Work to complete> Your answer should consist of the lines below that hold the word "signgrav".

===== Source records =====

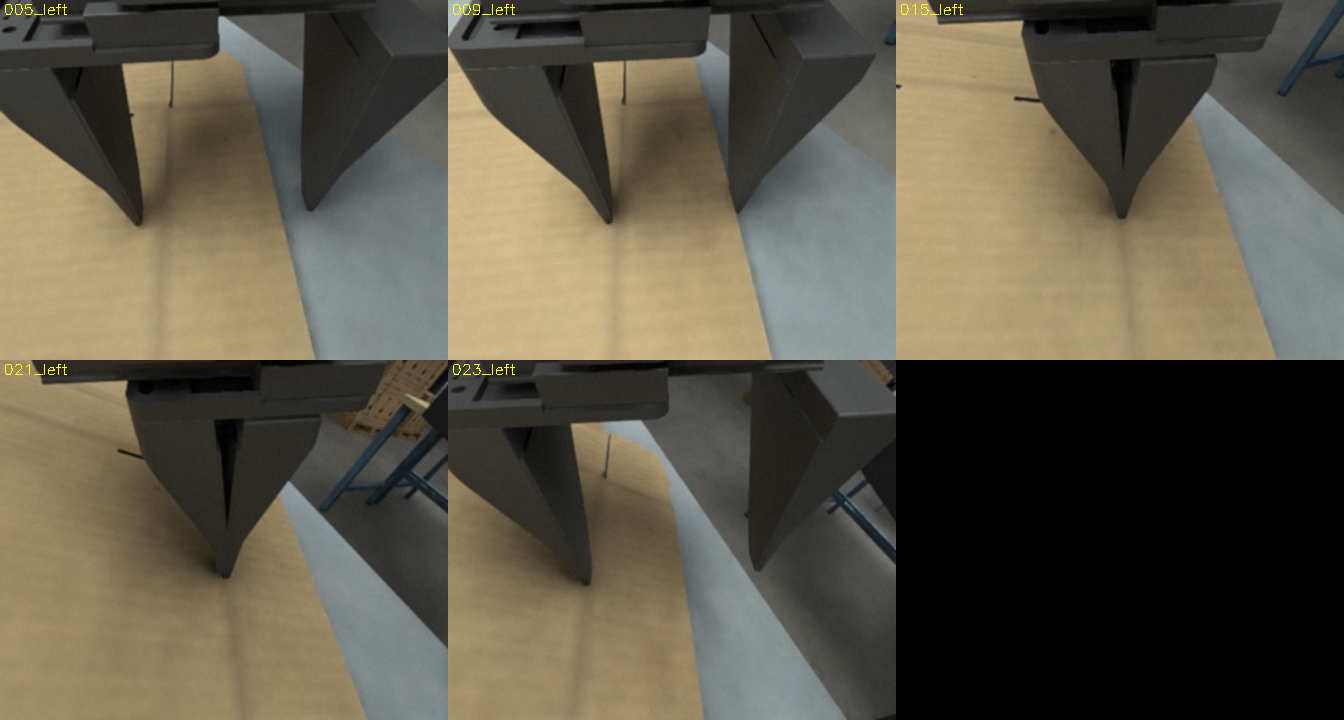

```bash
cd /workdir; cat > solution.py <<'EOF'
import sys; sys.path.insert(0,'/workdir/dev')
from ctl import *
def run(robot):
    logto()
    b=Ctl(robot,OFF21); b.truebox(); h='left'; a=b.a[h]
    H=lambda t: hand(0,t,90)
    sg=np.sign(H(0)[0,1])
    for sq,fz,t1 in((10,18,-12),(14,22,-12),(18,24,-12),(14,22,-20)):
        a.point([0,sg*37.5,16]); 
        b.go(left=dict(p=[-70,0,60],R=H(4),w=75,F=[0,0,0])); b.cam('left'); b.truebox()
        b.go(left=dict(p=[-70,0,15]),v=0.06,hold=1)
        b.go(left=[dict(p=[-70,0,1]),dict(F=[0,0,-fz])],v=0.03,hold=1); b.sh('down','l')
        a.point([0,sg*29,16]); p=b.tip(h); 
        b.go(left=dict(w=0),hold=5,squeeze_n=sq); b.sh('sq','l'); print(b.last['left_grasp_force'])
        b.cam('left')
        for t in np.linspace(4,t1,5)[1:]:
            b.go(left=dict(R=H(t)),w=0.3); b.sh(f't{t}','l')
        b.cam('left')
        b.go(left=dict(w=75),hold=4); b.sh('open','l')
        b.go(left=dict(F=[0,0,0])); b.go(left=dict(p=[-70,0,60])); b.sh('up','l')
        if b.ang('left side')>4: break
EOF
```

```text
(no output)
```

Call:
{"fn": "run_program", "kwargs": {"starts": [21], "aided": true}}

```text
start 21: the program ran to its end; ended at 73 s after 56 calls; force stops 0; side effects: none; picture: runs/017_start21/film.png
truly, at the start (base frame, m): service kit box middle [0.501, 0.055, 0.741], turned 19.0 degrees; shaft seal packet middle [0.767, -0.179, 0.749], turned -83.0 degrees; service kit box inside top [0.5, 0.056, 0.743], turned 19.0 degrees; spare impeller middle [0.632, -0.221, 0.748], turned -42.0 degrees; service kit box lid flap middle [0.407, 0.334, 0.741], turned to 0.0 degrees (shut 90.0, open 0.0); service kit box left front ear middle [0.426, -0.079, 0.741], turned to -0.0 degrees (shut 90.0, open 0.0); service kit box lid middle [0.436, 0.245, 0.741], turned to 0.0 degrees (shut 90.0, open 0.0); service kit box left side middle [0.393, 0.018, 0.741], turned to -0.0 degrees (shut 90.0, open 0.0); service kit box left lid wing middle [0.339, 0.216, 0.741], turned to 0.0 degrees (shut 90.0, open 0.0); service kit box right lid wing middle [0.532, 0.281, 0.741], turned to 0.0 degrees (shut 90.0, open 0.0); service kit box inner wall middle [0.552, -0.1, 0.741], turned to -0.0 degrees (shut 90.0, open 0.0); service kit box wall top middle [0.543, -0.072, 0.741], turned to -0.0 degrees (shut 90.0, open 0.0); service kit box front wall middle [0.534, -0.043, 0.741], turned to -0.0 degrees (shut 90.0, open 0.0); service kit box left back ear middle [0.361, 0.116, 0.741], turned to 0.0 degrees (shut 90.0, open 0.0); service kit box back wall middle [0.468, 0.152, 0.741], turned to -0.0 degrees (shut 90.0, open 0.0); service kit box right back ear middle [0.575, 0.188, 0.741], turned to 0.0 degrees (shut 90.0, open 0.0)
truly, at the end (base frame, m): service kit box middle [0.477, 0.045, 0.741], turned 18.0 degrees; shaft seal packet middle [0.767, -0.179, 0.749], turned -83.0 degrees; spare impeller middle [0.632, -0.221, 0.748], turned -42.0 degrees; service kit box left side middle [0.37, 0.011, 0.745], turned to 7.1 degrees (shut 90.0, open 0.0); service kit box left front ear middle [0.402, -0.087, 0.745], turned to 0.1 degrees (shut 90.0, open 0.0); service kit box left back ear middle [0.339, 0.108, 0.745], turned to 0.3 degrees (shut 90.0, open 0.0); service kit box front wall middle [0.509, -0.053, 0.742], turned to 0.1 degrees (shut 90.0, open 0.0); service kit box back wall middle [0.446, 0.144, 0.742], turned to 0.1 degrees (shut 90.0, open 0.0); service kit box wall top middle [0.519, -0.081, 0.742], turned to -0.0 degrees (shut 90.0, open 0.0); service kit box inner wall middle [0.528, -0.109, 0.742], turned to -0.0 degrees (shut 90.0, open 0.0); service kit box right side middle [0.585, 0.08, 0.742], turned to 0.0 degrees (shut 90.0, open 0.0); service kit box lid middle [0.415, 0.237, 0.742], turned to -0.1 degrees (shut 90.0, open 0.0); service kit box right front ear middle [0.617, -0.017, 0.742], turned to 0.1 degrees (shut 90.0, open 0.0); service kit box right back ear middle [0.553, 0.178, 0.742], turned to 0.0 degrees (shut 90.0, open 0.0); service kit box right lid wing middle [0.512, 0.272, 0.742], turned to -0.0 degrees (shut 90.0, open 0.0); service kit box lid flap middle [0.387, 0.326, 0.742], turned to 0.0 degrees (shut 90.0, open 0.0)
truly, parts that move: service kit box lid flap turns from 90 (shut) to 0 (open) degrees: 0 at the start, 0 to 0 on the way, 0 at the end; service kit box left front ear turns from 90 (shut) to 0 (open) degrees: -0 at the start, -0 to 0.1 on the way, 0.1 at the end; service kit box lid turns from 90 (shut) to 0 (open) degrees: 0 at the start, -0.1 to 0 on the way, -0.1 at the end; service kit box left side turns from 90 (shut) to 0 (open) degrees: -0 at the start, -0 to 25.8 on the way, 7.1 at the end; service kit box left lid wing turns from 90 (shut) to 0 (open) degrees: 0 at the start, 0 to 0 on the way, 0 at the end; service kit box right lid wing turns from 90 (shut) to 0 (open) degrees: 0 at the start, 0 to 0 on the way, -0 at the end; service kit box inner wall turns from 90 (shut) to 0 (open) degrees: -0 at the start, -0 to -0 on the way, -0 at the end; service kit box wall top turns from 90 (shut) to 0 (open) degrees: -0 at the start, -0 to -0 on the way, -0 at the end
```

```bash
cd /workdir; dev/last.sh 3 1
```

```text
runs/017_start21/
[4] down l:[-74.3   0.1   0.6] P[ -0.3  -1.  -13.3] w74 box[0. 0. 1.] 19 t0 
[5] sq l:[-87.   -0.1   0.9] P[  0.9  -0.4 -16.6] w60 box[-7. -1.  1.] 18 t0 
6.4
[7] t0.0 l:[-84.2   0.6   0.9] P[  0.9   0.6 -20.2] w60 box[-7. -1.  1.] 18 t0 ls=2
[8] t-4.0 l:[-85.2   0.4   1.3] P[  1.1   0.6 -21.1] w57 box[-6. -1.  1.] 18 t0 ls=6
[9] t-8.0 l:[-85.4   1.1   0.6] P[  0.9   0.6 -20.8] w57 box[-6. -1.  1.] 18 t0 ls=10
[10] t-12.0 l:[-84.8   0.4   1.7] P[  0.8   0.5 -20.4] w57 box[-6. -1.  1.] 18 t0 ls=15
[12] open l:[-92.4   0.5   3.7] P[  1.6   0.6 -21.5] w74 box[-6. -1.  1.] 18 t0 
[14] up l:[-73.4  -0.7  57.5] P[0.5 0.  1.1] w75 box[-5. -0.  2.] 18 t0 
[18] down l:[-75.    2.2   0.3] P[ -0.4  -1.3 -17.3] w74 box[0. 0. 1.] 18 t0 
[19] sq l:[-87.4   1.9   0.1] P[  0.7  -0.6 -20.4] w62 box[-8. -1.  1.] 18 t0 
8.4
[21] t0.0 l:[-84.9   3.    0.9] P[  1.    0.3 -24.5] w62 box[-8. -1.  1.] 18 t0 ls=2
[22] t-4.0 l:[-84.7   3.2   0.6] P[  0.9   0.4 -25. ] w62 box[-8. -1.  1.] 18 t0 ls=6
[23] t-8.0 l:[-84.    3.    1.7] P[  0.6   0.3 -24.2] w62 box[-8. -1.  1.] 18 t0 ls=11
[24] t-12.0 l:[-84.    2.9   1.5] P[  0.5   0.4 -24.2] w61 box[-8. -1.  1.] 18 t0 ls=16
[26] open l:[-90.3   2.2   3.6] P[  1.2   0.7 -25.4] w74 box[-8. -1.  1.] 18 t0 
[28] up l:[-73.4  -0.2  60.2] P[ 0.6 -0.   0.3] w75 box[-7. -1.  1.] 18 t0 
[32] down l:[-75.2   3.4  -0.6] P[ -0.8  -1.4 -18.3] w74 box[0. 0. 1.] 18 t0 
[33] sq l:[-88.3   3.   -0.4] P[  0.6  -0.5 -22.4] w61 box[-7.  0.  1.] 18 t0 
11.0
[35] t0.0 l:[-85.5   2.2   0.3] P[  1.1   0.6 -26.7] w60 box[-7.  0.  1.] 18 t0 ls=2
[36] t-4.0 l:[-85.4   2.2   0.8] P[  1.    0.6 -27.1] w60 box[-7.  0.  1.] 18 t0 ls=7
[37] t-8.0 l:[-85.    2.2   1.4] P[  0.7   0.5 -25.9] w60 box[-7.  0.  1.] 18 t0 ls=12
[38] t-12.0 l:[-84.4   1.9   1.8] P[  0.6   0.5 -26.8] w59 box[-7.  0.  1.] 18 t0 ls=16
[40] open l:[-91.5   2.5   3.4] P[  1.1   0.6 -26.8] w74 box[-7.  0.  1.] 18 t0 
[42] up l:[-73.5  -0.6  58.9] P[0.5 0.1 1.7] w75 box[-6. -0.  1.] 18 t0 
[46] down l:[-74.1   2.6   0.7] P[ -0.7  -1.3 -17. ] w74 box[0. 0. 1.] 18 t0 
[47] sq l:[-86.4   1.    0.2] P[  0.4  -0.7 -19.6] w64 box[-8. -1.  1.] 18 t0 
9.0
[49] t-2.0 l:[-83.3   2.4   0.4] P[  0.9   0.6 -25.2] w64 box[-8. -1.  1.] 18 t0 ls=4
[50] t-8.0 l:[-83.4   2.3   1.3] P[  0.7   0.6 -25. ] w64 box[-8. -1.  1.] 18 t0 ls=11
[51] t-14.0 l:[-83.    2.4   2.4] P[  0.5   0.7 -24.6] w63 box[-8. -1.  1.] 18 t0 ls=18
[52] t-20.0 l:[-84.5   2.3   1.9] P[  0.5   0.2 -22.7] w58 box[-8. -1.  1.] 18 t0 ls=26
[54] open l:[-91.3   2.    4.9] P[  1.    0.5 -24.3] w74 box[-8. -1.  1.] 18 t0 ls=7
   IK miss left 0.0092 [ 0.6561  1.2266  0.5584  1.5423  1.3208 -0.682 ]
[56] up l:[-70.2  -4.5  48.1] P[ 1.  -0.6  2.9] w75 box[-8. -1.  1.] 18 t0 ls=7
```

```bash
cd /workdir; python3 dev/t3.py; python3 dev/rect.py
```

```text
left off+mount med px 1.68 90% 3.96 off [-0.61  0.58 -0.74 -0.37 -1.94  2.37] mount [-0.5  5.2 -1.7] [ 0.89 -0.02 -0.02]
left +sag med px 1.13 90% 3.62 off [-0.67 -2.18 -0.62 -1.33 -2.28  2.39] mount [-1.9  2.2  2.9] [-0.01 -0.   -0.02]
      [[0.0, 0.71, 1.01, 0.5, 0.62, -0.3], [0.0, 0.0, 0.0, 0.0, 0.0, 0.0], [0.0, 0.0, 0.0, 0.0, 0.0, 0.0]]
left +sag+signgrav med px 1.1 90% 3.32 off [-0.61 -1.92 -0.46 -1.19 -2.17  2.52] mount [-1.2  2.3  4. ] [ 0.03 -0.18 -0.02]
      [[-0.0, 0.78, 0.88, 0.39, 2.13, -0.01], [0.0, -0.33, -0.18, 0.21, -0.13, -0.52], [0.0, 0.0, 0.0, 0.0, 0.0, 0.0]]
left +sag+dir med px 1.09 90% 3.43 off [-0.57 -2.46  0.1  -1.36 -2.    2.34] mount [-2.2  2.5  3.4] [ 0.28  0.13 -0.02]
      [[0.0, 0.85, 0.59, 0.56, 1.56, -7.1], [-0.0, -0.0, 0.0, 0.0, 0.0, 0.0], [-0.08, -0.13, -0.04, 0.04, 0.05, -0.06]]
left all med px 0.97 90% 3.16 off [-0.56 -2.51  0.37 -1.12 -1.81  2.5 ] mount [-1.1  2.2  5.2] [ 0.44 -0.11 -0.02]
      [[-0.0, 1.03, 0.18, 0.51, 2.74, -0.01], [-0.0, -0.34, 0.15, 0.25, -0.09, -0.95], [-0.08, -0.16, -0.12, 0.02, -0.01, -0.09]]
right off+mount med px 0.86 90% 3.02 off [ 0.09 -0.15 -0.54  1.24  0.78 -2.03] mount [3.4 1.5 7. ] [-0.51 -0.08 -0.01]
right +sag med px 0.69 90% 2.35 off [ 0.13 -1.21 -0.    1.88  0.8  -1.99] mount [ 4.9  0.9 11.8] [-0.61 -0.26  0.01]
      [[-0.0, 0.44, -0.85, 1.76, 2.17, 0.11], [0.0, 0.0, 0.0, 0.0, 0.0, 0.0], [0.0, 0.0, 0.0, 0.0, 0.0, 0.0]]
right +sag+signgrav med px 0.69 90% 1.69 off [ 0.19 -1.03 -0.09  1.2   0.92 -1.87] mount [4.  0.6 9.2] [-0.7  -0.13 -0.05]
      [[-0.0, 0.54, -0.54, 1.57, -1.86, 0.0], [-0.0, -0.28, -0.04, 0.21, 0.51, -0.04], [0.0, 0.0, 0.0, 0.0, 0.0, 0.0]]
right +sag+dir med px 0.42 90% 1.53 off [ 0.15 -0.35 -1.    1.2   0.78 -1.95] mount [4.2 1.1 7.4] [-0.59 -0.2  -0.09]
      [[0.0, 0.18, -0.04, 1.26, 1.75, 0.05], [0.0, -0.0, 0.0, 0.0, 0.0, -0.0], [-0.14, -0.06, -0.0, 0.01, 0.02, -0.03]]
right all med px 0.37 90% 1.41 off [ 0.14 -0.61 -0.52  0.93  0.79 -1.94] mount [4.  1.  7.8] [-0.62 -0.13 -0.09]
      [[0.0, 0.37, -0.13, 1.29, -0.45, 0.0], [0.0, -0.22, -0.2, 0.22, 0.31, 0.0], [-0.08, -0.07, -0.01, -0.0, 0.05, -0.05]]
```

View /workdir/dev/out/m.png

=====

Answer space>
left +sag+signgrav med px 1.1 90% 3.32 off [-0.61 -1.92 -0.46 -1.19 -2.17  2.52] mount [-1.2  2.3  4. ] [ 0.03 -0.18 -0.02]
right +sag+signgrav med px 0.69 90% 1.69 off [ 0.19 -1.03 -0.09  1.2   0.92 -1.87] mount [4.  0.6 9.2] [-0.7  -0.13 -0.05]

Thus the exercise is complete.